Still, no one ever asked, “If you really were just passing by, then why is Süleyman clean-shaven, wearing that syrupy cologne and sporting his best suit and tie?” For our part, we never asked, “If you really had no idea we were coming, why did you tidy up the house, bring out your best china, and reupholster all the sofas?” The lies were part of the ritual, and just because we were lying, it didn’t mean we weren’t sincere. We understood one another’s private motivations, while making sure to keep up public appearances. These empty words were just a prelude to the main act to come, anyway. In a few minutes, the girl and the boy were to meet. Would they like each other? More important, would this audience judge them to be a good match? As it all unfolded, everyone in the room would begin to remember when they had been the object of this kind of attention.

It wasn’t too long before the girl herself appeared, in her best clothes and perhaps even wearing her nicest headscarf, feeling mortified and trying to act nonchalant as she found somewhere to sit at the edge of the crowded room. There were usually so many hopeful young women of roughly the same age in the room that the mother and aunts, veterans of the field, would have to find some casual way of signaling the arrival of the shy girl we had actually come to see.

“Where were you, darling, were you doing your homework? We have guests, look.”

In four or five years’ worth of these visits and their disappointments, two of the five high-school girls Süleyman was interested in had used school as an excuse to reject us (“I’m afraid our daughter would like to finish her education”), so that Süleyman no longer liked hearing about girls who were supposedly “doing their homework.”

When mothers feigned surprise—“Oh, I see we have guests today!”—their daughters could sometimes come out with an embarrassing reply: “Yes, Mom, we know; you’ve been preparing all day!” I liked these spirited, honest girls, and so did Süleyman, but from the speed with which he was later able to put them out of his mind, I figured that he must have also been a little scared of the way they might treat him.

When we had to deal with girls who flatly refused to meet suitors, we would hide our true purpose.

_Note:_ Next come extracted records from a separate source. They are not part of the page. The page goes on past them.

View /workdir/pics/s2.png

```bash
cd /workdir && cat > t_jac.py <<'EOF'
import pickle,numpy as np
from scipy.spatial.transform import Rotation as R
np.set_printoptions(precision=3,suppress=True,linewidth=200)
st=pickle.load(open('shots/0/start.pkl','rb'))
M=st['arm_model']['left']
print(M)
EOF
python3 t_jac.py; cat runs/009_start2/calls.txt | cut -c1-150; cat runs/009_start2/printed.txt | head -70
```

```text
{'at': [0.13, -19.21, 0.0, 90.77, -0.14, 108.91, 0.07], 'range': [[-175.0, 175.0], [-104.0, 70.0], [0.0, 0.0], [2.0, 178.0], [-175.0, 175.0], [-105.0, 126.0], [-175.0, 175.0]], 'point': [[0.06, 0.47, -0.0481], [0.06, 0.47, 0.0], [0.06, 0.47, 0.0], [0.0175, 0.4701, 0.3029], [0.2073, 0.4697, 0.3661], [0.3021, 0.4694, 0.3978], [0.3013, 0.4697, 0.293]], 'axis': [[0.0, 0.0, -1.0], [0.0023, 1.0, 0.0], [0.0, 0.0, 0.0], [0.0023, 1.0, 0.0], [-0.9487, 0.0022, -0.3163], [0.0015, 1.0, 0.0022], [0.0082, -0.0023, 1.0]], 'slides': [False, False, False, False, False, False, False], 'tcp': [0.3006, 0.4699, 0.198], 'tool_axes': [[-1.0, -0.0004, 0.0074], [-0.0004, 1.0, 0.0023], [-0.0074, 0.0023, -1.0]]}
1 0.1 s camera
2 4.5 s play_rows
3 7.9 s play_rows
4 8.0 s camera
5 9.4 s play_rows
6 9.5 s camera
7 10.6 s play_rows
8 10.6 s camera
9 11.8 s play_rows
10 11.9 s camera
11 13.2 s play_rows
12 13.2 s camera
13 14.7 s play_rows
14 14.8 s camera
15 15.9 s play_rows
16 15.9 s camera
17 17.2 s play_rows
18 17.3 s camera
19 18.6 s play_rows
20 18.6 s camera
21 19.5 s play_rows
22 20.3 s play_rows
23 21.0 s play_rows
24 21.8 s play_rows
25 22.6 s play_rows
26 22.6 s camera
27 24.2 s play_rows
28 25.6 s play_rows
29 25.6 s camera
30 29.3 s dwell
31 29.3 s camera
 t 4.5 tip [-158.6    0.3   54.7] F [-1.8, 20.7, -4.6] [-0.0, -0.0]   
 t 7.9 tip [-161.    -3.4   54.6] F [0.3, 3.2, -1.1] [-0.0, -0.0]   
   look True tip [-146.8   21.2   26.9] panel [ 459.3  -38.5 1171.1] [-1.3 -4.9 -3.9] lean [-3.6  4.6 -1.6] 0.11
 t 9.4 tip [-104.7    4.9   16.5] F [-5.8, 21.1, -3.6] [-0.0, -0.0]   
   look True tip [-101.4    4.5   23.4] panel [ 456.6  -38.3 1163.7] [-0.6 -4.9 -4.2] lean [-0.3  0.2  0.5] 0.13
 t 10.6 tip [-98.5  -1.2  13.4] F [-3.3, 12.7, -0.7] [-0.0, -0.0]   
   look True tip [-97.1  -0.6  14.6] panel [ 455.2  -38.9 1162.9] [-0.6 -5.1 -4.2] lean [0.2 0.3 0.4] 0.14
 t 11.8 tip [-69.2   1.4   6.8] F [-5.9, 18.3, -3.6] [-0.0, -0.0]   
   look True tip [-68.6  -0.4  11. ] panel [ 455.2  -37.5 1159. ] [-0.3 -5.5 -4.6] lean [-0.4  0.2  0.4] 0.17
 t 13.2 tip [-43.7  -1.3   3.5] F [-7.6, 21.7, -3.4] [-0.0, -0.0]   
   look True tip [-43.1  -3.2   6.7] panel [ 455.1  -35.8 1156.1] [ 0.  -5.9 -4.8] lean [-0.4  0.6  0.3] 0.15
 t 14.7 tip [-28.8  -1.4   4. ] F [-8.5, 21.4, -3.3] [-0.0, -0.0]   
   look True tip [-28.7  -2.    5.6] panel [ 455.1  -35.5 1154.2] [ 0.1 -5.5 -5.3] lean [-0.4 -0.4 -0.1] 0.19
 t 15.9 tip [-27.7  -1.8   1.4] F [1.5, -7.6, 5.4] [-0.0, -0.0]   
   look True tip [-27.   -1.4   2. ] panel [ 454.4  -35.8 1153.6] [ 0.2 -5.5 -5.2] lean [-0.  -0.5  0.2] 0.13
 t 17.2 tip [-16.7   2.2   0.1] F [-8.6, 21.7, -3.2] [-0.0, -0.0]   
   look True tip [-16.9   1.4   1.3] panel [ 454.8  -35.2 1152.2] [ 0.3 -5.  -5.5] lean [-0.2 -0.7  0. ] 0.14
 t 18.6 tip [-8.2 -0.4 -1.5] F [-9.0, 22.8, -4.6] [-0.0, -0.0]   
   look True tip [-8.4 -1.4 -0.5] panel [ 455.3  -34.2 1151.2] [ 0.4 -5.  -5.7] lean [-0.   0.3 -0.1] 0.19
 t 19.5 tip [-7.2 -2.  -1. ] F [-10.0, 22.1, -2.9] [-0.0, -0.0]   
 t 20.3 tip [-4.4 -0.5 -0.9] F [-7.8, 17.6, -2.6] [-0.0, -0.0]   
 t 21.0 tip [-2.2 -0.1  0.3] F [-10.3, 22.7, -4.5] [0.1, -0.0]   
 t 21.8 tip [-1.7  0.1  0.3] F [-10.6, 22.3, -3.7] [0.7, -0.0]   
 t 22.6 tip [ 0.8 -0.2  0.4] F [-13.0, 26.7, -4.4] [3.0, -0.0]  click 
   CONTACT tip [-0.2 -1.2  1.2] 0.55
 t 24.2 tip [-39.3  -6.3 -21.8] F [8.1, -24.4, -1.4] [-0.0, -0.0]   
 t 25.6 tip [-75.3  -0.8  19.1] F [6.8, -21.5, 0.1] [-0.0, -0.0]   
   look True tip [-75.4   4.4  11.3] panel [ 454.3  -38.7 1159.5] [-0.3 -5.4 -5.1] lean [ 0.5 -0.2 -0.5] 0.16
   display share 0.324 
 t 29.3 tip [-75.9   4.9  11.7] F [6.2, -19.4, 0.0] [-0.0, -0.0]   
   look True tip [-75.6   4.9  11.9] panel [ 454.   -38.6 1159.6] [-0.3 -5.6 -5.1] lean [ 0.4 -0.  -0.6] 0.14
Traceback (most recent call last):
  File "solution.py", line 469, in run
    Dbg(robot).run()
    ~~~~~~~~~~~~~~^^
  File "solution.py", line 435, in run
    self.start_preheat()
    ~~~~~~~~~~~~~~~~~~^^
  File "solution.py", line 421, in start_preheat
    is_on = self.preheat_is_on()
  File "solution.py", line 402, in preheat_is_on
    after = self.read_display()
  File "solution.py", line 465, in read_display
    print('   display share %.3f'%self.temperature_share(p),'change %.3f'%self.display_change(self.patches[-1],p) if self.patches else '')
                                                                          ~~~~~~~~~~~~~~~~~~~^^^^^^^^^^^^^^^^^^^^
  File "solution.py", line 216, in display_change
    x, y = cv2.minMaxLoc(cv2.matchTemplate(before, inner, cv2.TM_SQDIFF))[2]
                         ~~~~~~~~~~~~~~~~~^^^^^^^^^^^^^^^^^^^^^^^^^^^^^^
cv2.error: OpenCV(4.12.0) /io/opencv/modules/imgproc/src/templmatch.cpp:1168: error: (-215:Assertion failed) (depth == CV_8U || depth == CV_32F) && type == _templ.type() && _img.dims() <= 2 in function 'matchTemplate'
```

One time, a rude and unpleasant young thing really believed that we had come by simply to bring a gift to her father (who was a waiter) and paid no attention to us at all. With another girl, we had to pretend to be friends of her mother’s doctor. One day in spring, we went to an old wooden house in Edirnekapı, near the city walls. The girl we had come to see was playing dodgeball on the street with her friends and had no idea her mother was hosting a potential husband who had come to look her over. Her aunt leaned out of the window to lure her in: “Come up, darling, I’ve brought you some sesame-seed cookies!” She came straightaway, full of enchanting beauty. But she ignored us. She wolfed down two cookies with her eyes on the TV, and just as she was about to leave the room and go back downstairs to resume her game, her mother said, “Wait, sit down with our guests for a while.”

She sat down instinctively, but with one glance at me and at Süleyman’s tie, she lost her temper: “It’s matchmakers again! I told you I didn’t want any more men coming home, Mother!”

“Don’t talk to your mother like that…”

“Well, that’s what they’re here for, isn’t it? Who is this man?”

“Have some respect…They saw you, they liked you, and they’ve come all the way across the city just to talk to you. You know how bad the traffic is. Now, sit down.”

“What am I supposed to say to these people? Am I supposed to marry this fatty?”

She stormed out.

It was the spring of 1989, and this was to be the last of our house visits, which were already growing more infrequent. Now and again, Süleyman would still say, “Find me a wife, Vediha Yenge,” but by then we all knew about Mahinur Meryem, so I didn’t think he really meant it. He was still talking about how he would have his revenge on Samiha and Ferhat, so I wasn’t very happy with him anyway.